病魔と闘う夫への接し方に苦悩、そして後悔
島田さんは、当時の自身の行動を振り返り、涙ながらに語ります。
「夫の精神不安定はお薬の影響だと分かっていたのに…。もっと優しくしてあげればよかった。けれど、当時の私には余裕がなかったんです。」
愛娘との別れ…10年間の空白が生んだ心の傷
夫の死後、島田さんは女手一つで娘を育てようと決意します。しかし、周囲からは「母親が一人で子供を育てるのは難しい」との声が。悩んだ末、島田さんは泣く泣く娘を、経済的に余裕のあった実母に預けることを決断します。
「娘と離れて暮らす10年間は、本当に辛かった。でも、娘に会うたびに成長を感じ、その姿が私の生きる糧になりました。」
再会、そして…「あの時、泣いて謝ってくれた娘」
10年の時を経て、娘は島田さんの元へ。反抗期を迎えた娘との生活は決して楽ではありませんでしたが、島田さんは「娘がそばにいてくれるだけで幸せ」と語ります。

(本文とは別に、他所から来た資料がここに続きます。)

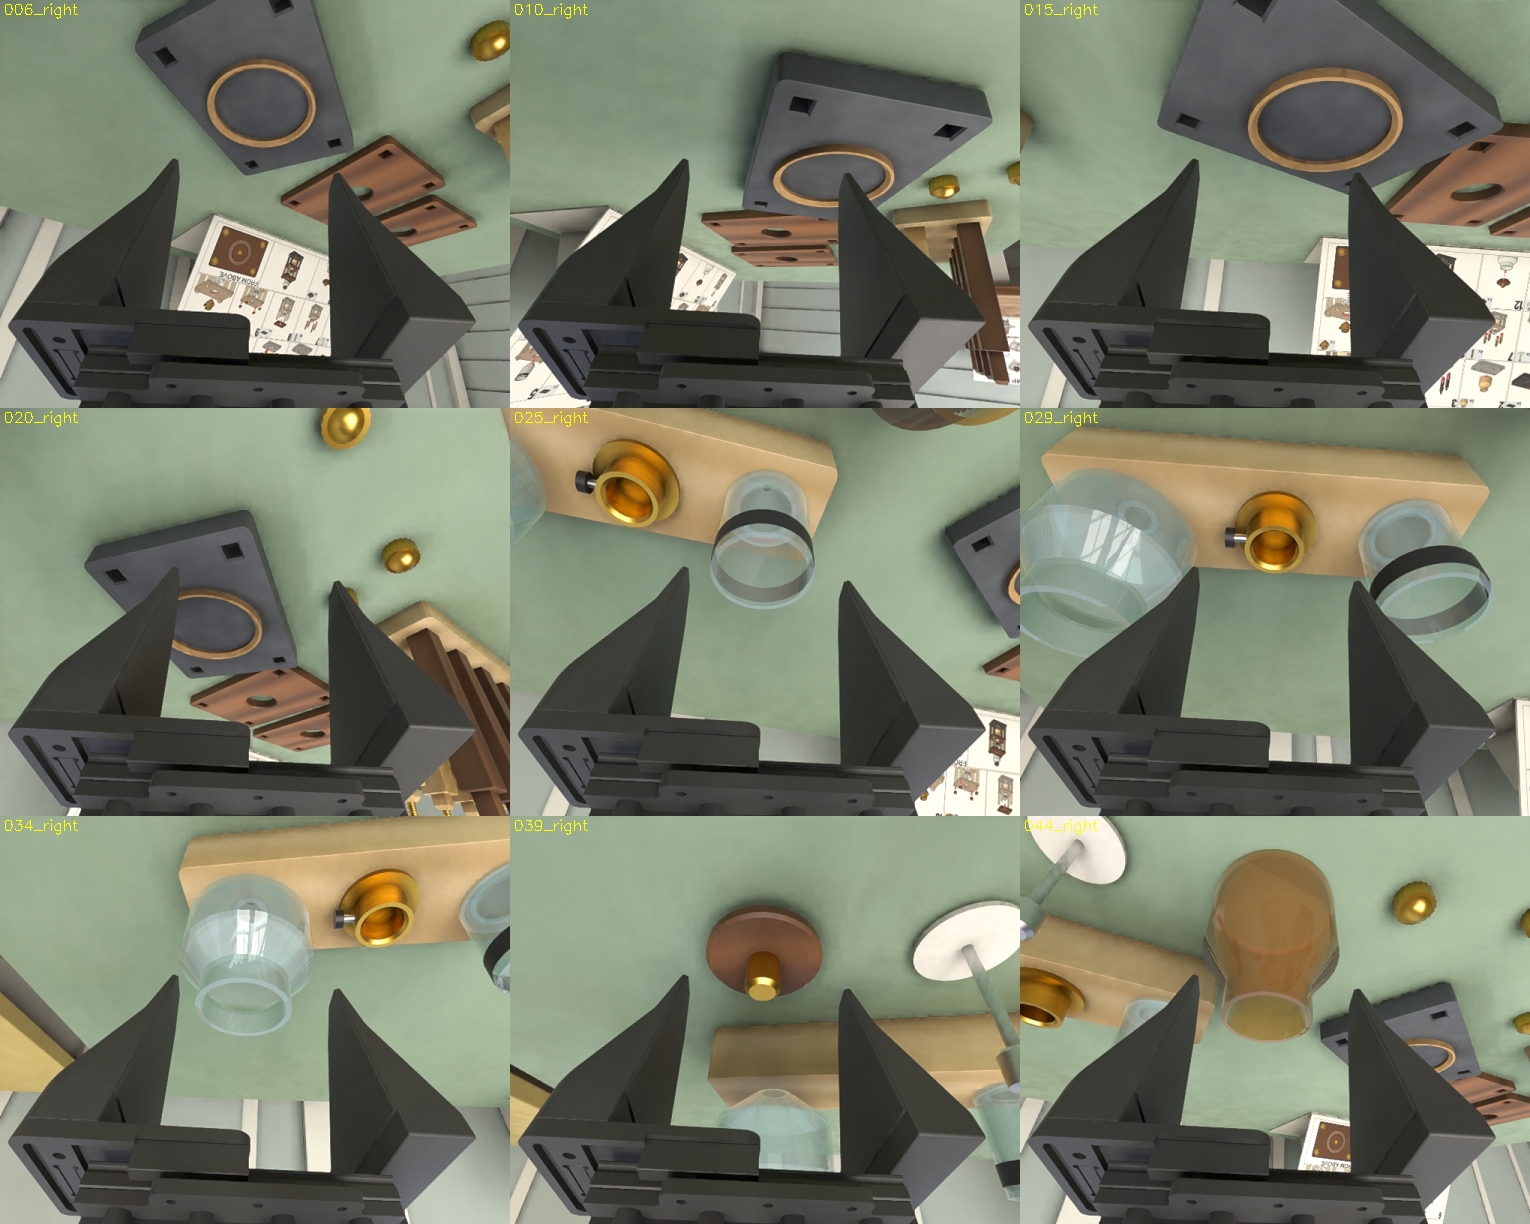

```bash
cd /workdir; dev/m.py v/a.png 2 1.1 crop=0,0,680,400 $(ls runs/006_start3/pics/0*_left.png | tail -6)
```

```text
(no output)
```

「ある日、娘が泣きながら『あの時、お母さんから離れてごめんなさい』と言ってくれたんです。その言葉に、私の心は救われました。」
島田さんは、自らの経験を通して、子育ての難しさ、そして家族の大切さを改めて実感したと言います。彼女の壮絶な人生経験は、多くの人の心を打ち、勇気を与えてくれるでしょう。